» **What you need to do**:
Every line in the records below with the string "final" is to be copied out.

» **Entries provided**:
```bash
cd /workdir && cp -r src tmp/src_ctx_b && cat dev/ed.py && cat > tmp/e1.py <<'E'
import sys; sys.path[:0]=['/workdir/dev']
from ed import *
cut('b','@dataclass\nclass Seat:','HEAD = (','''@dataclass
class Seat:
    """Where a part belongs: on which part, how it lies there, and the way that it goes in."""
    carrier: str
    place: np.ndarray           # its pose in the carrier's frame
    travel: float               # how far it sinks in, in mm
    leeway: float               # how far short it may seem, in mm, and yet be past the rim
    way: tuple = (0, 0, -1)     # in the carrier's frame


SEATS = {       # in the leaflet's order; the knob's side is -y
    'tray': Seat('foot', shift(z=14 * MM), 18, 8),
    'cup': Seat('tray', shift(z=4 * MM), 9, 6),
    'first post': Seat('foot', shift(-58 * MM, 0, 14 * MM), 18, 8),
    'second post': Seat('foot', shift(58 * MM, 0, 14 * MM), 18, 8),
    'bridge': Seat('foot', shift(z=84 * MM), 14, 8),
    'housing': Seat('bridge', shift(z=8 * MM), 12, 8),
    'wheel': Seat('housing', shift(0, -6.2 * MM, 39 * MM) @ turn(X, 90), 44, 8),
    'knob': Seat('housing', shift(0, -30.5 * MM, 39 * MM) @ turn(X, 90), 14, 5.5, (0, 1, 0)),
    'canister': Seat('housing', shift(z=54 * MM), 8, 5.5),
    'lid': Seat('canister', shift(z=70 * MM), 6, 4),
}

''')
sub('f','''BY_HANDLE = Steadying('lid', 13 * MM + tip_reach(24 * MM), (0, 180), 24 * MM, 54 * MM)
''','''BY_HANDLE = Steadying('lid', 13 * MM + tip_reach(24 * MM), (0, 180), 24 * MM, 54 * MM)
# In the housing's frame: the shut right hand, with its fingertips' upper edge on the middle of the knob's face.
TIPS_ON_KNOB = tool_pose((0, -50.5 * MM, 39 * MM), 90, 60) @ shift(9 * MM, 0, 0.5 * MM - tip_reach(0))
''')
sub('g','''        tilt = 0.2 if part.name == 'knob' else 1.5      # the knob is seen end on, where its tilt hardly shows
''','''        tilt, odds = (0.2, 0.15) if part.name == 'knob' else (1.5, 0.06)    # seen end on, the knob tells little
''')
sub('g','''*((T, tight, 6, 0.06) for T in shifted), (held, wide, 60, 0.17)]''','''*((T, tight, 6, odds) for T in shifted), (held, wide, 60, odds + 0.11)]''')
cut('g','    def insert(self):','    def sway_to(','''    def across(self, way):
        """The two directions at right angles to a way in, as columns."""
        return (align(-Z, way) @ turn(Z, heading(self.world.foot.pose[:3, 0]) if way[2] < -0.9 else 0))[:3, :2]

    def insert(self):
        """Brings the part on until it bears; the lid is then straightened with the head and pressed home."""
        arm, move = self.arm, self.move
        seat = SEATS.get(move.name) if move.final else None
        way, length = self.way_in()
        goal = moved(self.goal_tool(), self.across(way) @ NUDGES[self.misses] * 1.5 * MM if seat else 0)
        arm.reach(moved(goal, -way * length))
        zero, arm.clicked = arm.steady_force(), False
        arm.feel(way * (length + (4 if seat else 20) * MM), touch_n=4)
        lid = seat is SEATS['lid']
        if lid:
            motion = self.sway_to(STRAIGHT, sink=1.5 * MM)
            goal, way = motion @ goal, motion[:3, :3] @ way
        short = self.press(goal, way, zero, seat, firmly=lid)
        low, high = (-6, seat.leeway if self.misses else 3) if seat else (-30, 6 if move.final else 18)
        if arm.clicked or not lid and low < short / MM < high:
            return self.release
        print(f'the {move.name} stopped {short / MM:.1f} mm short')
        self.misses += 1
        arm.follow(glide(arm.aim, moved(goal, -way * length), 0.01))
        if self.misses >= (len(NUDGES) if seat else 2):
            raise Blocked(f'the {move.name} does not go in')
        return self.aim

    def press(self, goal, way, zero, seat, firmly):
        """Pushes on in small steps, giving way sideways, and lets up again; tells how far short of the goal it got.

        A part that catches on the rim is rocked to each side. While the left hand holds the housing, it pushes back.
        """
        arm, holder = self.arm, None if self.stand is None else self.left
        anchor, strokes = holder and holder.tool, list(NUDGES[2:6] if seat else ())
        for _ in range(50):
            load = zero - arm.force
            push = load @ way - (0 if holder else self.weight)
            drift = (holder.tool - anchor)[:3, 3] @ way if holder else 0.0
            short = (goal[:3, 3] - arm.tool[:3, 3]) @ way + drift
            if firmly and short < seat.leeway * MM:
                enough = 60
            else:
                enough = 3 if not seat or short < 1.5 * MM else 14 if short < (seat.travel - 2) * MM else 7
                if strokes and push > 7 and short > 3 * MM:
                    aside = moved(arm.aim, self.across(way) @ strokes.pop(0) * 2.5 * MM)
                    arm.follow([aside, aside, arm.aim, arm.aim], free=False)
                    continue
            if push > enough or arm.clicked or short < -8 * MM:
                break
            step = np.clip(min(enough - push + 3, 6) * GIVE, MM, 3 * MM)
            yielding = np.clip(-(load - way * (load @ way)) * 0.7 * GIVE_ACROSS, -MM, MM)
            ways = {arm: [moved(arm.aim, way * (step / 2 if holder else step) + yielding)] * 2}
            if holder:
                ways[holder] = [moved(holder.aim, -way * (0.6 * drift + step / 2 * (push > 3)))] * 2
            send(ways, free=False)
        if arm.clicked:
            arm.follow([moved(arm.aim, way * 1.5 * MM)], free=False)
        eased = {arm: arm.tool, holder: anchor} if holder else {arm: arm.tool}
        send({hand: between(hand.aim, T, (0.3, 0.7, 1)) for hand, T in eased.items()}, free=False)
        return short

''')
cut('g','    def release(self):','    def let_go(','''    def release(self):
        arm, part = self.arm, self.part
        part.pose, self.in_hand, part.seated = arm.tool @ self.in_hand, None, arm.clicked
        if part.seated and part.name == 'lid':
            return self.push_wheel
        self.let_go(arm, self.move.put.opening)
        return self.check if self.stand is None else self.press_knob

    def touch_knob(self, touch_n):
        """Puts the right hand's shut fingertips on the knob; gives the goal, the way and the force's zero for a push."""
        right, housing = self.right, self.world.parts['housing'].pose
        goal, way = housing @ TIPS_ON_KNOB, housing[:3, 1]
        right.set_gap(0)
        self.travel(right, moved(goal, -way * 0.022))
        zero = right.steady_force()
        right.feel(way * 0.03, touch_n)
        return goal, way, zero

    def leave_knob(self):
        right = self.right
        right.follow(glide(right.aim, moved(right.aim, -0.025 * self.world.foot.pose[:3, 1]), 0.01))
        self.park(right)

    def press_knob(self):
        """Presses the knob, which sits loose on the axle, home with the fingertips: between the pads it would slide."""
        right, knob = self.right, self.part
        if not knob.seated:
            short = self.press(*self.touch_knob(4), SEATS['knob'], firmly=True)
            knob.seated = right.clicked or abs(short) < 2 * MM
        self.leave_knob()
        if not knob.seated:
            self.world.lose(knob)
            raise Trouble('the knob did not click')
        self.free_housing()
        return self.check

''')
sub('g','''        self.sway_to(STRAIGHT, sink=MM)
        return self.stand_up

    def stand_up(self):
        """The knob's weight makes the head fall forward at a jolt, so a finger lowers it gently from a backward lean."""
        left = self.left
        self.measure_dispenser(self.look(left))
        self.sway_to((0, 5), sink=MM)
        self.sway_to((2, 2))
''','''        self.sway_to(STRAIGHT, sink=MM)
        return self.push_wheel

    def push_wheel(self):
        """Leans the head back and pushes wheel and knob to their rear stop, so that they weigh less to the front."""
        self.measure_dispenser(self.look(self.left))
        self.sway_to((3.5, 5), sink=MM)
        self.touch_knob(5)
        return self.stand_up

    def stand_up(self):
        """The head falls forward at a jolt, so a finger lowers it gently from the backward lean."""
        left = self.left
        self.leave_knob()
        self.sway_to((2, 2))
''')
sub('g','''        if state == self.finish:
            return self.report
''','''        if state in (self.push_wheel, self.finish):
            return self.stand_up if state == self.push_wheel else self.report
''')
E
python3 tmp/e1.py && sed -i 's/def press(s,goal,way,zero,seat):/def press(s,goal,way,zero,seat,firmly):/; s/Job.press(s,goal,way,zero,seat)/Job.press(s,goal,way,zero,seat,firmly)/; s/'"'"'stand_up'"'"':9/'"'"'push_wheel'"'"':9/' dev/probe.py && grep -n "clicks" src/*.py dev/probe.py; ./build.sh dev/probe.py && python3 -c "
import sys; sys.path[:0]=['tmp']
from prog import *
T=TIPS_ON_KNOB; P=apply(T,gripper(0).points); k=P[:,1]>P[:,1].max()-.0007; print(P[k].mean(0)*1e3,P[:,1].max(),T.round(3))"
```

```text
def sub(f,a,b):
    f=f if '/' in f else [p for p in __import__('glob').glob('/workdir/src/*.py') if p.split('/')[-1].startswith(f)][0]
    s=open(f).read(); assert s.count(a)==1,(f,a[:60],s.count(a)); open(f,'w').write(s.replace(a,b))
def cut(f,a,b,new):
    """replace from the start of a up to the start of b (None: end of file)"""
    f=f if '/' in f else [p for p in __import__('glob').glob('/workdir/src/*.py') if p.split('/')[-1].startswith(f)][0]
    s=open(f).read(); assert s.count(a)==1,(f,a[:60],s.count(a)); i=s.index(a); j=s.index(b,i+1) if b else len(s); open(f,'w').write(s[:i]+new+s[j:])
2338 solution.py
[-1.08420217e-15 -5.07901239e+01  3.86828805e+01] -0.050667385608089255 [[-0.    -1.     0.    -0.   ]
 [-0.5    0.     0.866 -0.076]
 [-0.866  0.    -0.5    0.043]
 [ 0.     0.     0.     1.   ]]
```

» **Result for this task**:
        seat = SEATS.get(move.name) if move.final else None
        low, high = (-6, seat.leeway if self.misses else 3) if seat else (-30, 6 if move.final else 18)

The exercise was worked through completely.